Quelles perspectives de croissance envisagez-vous à moyen terme ?

Notre objectif est très clair : en 2025, un chiffre d’affaires de 100 millions d’euros et un EBITDA de 35 %. Par la suite, bien sûr, nous comptons nous donner les moyens de poursuivre cette croissance. Mais l’étape de structuration sera derrière nous, et nous pourrons ensuite autofinancer la poursuite de notre développement. Ce qui est très positif, c’est que nous sommes déjà dans une posture business effective et rentable, et que nous ne dépendons d’aucune subvention. Notre modèle économique est éprouvé et a fait la démonstration de sa réalité économique.

Des partenaires de poids s’engagent avec vous dans cette opération. Qui sont-ils ?

Rubis, tout d’abord, souhaite nous accompagner en investissant dans nos projets comme actionnaire majoritaire.
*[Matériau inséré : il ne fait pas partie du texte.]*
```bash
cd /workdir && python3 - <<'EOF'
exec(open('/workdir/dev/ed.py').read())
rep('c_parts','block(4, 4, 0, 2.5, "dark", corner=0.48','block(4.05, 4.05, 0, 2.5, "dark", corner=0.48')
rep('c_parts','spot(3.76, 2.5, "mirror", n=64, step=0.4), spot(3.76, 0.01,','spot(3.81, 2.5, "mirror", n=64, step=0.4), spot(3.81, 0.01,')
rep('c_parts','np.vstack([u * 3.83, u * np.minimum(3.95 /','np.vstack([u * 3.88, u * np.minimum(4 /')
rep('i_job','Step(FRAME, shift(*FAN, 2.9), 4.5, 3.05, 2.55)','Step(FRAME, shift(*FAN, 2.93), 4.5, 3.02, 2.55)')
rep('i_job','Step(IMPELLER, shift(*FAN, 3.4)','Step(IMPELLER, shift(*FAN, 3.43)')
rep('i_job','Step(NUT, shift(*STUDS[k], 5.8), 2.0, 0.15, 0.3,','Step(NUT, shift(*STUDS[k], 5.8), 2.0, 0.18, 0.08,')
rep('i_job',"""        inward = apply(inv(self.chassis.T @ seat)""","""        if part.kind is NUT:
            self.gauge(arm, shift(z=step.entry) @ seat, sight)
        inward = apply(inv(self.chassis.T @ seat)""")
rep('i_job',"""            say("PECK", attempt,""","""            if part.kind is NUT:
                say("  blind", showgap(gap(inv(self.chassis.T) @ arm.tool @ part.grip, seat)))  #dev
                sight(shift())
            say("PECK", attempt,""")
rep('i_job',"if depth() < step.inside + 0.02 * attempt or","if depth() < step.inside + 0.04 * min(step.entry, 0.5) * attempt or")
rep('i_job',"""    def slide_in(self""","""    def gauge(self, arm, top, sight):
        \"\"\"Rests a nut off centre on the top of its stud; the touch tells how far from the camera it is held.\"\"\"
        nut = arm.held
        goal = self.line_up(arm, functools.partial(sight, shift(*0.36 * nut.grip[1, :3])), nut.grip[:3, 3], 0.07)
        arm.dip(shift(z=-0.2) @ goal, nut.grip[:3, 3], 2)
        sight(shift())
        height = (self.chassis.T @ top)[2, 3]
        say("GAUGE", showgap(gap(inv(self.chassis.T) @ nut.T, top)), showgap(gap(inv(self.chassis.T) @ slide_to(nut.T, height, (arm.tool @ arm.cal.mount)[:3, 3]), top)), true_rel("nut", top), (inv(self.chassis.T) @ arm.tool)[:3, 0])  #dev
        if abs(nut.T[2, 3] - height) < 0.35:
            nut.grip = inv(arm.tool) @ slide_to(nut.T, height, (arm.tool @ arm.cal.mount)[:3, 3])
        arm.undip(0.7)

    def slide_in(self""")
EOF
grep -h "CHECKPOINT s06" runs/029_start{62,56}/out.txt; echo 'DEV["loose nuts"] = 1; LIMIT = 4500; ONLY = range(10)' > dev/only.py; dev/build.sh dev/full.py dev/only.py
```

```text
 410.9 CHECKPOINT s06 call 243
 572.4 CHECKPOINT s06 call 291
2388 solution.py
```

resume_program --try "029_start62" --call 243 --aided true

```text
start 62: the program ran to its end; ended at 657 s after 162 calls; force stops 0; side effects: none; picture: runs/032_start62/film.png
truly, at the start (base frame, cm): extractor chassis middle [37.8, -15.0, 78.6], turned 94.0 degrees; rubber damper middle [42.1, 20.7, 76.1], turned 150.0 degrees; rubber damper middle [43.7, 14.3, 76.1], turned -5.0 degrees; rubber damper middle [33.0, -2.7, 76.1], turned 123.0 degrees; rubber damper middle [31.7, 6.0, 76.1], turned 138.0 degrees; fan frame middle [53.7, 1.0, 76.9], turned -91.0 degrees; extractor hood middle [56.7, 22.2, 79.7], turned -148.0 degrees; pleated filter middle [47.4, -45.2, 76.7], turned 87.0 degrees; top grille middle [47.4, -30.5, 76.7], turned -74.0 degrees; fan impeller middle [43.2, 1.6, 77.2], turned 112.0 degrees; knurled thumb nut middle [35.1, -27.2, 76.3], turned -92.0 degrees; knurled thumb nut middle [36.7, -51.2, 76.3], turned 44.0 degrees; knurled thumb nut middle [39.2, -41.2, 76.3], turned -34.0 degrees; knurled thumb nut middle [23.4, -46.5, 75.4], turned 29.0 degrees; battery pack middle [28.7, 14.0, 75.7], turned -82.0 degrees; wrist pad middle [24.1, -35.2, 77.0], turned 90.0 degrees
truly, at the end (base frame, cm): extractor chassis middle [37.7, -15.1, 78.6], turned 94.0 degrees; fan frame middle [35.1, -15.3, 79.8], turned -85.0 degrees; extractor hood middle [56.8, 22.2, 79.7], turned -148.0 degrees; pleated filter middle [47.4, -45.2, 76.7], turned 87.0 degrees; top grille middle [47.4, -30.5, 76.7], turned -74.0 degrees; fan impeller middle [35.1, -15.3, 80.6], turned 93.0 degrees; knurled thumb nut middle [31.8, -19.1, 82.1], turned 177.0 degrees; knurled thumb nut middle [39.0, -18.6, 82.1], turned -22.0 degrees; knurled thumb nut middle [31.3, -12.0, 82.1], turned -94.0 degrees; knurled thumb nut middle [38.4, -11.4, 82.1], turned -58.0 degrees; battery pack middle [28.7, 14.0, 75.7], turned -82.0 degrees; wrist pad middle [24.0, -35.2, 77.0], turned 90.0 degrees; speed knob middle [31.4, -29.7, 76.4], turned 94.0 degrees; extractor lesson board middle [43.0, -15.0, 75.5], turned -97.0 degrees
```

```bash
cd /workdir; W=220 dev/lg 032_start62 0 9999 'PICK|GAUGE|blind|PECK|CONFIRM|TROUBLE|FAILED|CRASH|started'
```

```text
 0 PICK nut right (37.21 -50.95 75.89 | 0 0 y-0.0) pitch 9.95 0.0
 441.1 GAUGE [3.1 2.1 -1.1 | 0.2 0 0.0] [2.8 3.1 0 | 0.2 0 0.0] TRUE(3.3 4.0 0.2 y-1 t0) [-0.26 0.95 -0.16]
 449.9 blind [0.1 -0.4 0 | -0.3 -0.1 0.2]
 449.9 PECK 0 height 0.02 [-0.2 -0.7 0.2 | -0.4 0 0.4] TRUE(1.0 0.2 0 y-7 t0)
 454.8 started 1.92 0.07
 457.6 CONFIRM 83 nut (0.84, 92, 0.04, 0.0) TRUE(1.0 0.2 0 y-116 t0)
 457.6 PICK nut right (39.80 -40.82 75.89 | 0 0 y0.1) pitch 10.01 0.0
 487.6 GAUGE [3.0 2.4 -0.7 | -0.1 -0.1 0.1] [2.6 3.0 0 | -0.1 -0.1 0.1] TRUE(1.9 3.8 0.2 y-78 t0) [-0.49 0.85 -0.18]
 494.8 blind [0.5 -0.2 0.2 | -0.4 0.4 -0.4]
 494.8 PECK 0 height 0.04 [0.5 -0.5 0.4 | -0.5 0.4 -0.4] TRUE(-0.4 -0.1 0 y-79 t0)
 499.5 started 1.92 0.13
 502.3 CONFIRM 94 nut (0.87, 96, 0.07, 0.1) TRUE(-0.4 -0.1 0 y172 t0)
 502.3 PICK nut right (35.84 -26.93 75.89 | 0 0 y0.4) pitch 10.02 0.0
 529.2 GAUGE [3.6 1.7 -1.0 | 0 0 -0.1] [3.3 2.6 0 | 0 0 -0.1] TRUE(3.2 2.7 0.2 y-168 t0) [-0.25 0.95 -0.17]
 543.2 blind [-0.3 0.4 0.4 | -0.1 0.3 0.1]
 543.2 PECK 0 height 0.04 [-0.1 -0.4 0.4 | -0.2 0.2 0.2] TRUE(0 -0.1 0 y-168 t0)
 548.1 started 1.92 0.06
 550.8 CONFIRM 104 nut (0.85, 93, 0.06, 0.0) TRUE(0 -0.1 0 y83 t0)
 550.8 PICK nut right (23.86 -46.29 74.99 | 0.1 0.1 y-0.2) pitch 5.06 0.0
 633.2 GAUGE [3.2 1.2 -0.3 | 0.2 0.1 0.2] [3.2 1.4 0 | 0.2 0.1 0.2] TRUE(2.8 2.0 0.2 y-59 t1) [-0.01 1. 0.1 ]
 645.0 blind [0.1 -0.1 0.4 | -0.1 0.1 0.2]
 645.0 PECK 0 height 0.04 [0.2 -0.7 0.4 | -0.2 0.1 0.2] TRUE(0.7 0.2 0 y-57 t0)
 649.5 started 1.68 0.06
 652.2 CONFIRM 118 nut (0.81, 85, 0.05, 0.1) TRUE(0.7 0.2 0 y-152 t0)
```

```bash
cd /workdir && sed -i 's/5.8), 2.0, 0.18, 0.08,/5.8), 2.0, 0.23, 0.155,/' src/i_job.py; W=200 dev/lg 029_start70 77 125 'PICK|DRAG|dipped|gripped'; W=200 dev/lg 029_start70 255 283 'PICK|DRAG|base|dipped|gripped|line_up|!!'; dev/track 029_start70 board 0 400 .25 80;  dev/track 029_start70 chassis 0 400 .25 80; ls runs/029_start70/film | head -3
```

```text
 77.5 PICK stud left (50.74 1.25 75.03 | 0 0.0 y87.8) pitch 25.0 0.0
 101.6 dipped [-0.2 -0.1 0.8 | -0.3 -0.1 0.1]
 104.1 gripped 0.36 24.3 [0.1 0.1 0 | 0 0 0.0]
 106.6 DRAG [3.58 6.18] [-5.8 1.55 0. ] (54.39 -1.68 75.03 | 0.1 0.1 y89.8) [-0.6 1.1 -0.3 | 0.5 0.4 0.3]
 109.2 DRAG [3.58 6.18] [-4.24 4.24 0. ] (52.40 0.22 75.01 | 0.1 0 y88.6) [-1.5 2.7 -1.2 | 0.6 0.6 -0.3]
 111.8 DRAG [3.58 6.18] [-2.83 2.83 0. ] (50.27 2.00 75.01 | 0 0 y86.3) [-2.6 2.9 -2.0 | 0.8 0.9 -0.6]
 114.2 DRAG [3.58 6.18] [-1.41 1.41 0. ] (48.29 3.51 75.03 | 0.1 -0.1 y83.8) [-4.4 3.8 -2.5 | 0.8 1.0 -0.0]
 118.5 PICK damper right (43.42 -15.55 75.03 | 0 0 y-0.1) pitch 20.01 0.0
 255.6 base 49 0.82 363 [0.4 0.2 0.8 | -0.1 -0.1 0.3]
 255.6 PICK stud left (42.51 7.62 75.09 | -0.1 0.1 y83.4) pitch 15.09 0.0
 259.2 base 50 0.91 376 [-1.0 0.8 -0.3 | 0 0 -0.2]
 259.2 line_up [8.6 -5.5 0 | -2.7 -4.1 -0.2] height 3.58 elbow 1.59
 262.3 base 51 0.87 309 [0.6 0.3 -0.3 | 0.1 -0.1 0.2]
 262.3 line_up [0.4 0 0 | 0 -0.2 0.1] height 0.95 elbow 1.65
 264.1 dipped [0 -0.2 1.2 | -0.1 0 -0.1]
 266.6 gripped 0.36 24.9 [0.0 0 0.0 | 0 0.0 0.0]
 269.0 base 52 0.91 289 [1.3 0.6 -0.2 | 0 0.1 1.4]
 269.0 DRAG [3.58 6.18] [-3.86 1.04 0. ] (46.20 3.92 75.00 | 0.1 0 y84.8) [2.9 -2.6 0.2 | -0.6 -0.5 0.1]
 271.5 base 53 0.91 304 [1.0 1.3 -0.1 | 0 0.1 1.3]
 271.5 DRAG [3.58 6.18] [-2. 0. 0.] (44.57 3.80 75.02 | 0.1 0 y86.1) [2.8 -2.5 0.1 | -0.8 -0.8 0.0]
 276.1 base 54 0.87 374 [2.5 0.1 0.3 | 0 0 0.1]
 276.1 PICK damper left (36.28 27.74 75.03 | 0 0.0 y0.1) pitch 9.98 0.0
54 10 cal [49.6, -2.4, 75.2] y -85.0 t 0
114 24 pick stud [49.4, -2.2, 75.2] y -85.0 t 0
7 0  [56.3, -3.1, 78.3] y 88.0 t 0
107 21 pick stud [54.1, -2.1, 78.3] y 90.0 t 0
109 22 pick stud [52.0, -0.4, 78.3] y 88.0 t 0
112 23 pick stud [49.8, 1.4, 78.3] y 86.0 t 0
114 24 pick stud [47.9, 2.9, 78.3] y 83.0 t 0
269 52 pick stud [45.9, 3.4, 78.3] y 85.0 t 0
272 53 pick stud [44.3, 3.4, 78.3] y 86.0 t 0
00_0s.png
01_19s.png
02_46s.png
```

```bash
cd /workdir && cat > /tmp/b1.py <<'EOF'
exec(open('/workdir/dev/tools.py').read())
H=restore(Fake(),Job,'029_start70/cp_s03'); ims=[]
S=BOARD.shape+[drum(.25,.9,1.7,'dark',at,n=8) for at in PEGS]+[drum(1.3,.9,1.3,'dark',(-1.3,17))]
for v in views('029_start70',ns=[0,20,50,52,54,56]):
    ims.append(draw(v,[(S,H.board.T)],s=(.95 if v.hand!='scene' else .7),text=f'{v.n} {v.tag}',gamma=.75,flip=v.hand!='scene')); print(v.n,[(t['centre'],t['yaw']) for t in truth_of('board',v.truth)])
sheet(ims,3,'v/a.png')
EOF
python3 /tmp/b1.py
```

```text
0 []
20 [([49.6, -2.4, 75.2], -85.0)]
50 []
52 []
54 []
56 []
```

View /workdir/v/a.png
Il le fait d’ailleurs déjà avec nous dans les Caraïbes et en Guyane. C’est l’occasion pour nous de poursuivre notre développement sans que la recherche ne soit un problème. De quoi nous aider très concrètement à atteindre notre objectif : passer de pionner à leader mondial de l’hydrogène-électricité. Dans cette perspective, partager la valeur ne pose pas de problème dès lors qu’on travaille en confiance en utilisant au mieux la taille des autres. Nous avons jusque-là beaucoup utilisé l’aïkido, et allons continuer de le faire afin de continuer à grandir ! Et cela en jouant gagnant-gagnant avec nos partenaires. Notre autre partenaire est l’entreprise Teréga, gestionnaire des réseaux gaz dans le sud-ouest de la France. Dans ce rapprochement, c’est la collaboration qui prime. Eux sont transporteur et stockeur, nous produisons l’énergie : nos métiers sont complémentaires. C’est ce qui explique leur souscription de 10 millions d’euros à l’opération, à laquelle s’ajoutent les 50 millions d’euros de Rubis. D’autres fonds portent la souscription totale déjà sécurisée à 80 millions d’euros sur les 100 millions que nous visons. Voici la preuve que HDF et ces entreprises se connaissent bien car elles sont déjà partenaires, et que l’historique de collaboration a déjà convaincu tout le monde.